Терпи! Пока терпенье не порвется!
Да, накануне вечером вела
Беседу про плохие их дела
Медынская с сынком своим единым.
«Скажи прощай, сыночек, всем Маринам! —
Впервые прямо молвила она.—
Я понимаю — молодость буйна,
Кровь горяча — и то не в укоризну!..
Но ведь всему свой час приходит в жизни,
А зла тебе не пожелает мать.
Ах!

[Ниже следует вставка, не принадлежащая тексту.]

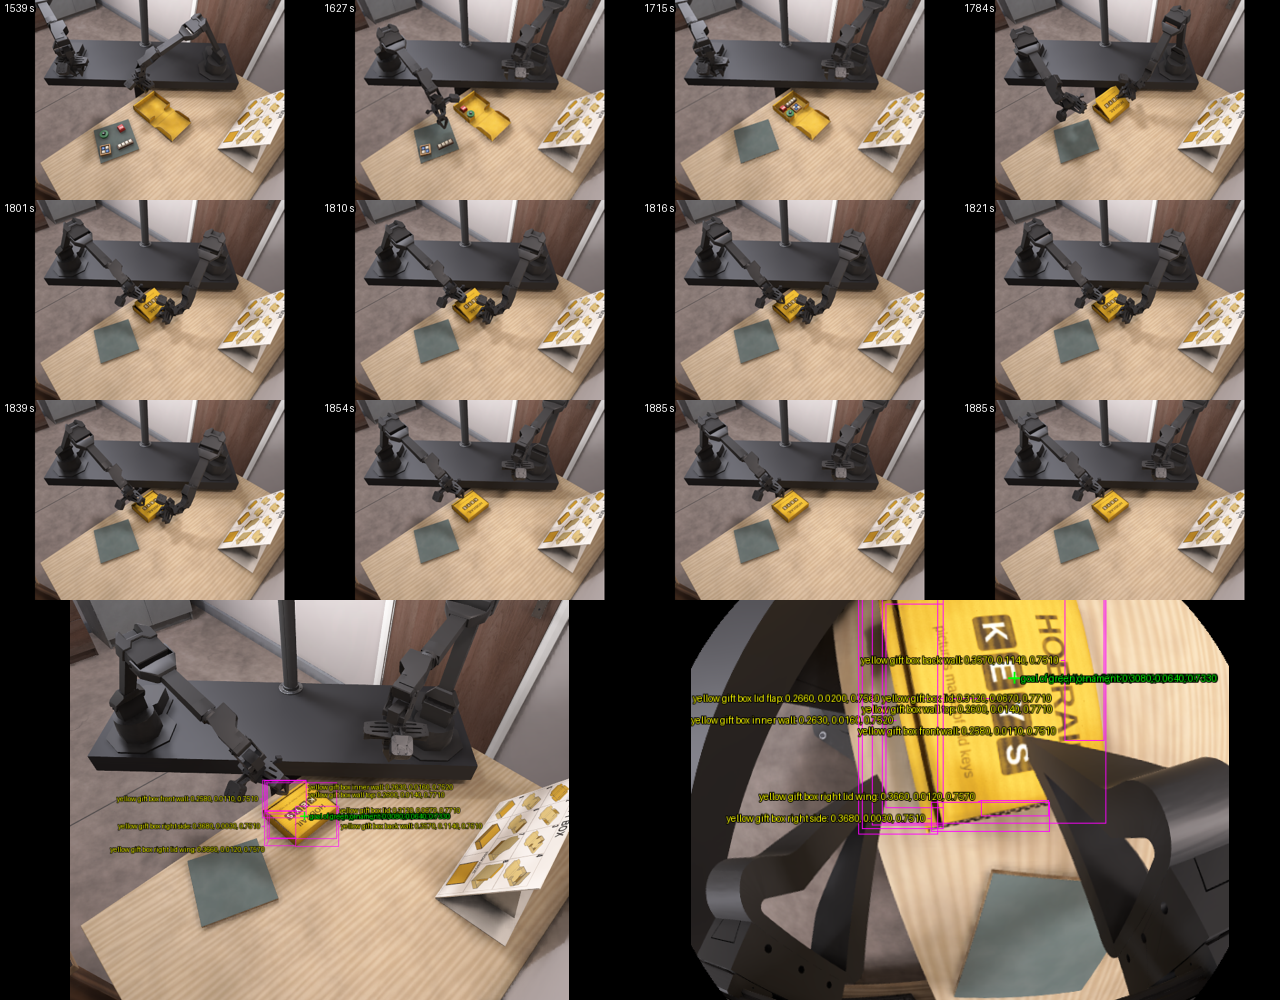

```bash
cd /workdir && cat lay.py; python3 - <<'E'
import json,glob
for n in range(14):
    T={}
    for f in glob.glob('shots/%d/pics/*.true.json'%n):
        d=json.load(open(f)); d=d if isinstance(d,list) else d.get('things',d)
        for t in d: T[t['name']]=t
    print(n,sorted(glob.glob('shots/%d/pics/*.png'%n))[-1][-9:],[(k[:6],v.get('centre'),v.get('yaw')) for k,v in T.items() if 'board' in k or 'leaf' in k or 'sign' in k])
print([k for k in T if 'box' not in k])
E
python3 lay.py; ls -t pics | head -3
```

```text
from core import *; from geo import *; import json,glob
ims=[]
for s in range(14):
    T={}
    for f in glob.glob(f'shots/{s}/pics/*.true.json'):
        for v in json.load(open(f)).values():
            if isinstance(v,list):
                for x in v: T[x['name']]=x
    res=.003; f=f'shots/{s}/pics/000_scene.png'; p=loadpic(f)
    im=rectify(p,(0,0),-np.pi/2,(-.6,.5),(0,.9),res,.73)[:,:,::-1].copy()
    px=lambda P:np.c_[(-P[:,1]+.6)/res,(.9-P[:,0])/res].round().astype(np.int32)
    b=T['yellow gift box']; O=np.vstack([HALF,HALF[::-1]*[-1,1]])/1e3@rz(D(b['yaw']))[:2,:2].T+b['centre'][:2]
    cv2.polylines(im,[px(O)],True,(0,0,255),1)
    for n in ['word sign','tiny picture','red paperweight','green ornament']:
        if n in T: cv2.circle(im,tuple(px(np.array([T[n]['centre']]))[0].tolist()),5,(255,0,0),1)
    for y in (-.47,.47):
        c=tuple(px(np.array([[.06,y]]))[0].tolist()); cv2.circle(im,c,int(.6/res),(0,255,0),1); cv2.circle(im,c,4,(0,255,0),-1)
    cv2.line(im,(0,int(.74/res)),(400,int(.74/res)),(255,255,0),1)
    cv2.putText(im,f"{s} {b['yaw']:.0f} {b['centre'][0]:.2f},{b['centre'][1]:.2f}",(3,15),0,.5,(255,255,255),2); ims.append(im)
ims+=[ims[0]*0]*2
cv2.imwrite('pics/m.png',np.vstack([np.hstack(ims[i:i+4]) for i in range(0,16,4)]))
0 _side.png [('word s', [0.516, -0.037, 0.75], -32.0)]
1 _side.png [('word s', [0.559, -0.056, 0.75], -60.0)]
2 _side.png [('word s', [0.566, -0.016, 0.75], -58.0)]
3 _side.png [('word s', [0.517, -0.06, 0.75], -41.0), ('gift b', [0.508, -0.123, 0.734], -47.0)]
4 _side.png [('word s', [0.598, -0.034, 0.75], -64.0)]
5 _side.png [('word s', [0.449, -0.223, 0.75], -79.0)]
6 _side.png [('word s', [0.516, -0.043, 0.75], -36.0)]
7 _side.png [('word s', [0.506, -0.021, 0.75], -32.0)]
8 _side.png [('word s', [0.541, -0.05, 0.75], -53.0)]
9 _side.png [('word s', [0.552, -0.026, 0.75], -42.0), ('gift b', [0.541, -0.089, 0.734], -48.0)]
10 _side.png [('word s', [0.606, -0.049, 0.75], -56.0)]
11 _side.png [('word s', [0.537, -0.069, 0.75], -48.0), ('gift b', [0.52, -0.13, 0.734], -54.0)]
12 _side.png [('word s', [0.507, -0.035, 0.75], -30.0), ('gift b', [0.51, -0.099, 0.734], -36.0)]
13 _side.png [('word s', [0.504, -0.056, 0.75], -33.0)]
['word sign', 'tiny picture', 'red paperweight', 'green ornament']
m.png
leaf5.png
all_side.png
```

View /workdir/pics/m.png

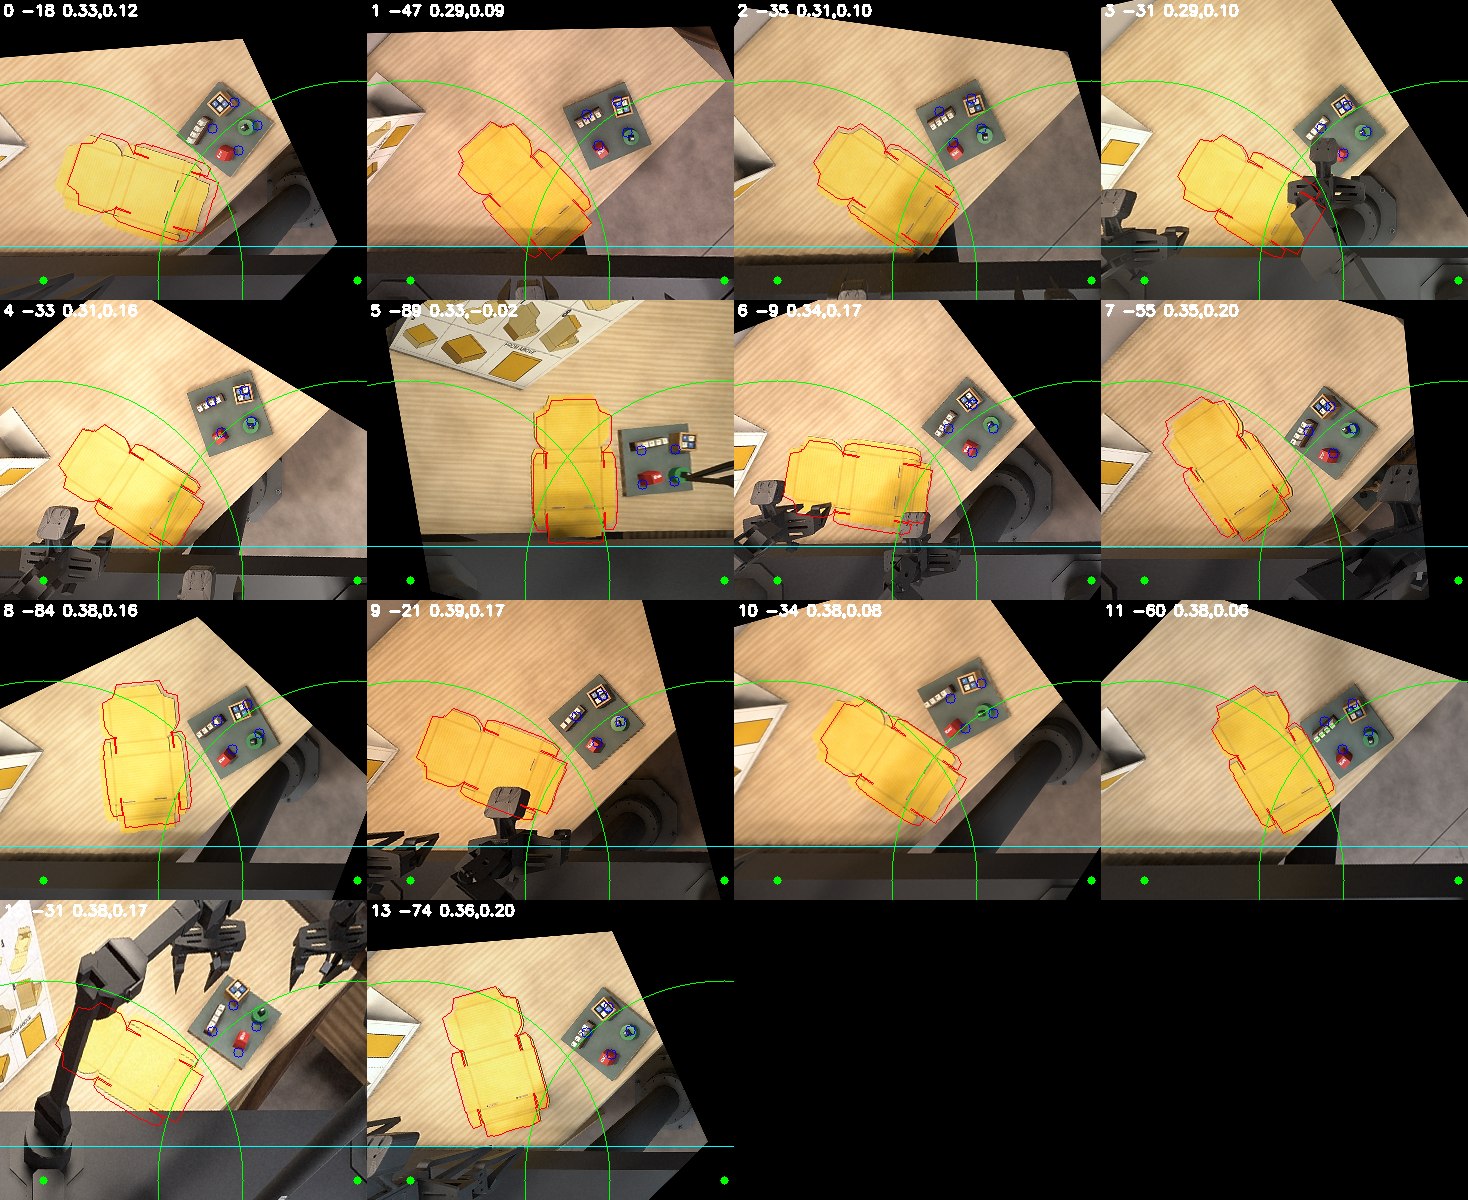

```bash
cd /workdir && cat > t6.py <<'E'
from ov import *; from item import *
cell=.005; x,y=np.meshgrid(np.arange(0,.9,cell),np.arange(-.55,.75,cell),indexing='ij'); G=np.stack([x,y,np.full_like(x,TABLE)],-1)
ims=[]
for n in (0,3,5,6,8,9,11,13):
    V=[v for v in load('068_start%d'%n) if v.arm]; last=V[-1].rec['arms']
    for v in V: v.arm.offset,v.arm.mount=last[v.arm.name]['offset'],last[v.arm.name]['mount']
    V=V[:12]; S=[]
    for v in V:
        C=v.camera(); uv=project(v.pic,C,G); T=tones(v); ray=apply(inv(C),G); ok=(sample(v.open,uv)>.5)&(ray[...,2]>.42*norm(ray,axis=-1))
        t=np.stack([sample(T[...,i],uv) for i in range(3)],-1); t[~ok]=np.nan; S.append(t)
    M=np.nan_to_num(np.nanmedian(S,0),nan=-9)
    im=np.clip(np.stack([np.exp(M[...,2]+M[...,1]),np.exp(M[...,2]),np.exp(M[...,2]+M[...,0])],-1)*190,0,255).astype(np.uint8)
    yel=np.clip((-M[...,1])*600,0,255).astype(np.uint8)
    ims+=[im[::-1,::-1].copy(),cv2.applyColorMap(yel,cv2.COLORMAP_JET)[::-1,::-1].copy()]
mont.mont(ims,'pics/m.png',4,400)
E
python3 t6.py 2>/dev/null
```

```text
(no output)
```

Как бы мне хотелося обнять
Невестку добрую, внучаток милых!
Тогда не страшно было б и в могилу,
Уйти навек за гробовую дверь…
Потом учти: не мальчик ты теперь,
А ведь у нас большие недостатки!..»
Марьян, конечно, гаркнул: «Пани матко!»
Дверями хлопнул, слушать не хотел…
Однако сам — не то он постарел,
Не то ему попойки надоели,
Не то наскучила на самом деле
Марина — хоть не признавался он, —
Не то он был свободой утомлен, —
Но в цель слова старухины попали…
А тут и гончие! Сегодня гнали
Так, что и вспомнить стыдно!.. Пан Адам
Его дразнил… Но шуткам и словам
Границы есть. Зачем же удивляться,
Что раздражение могло прорваться
Перед своей Мариной… Как? Своей?
Довольно! К черту! «Пей же, Кароль, пей!
Конец наступит скоро развлеченьям!»
Ольшевский онемел от удивленья,
Но всё ж большую чарку проглотил
И, хрипло крякнув, снова забасил:
«Что ж, побратим, веселье с горем — рядом!..»
А девушка меж тем горячим взглядом
Всё смотрит в посиневшее окно,
Но никого не ждет. Всё, всё давно
Прошло. И снег ей сердце укрывает.
«Тень счастья… и она сейчас растает».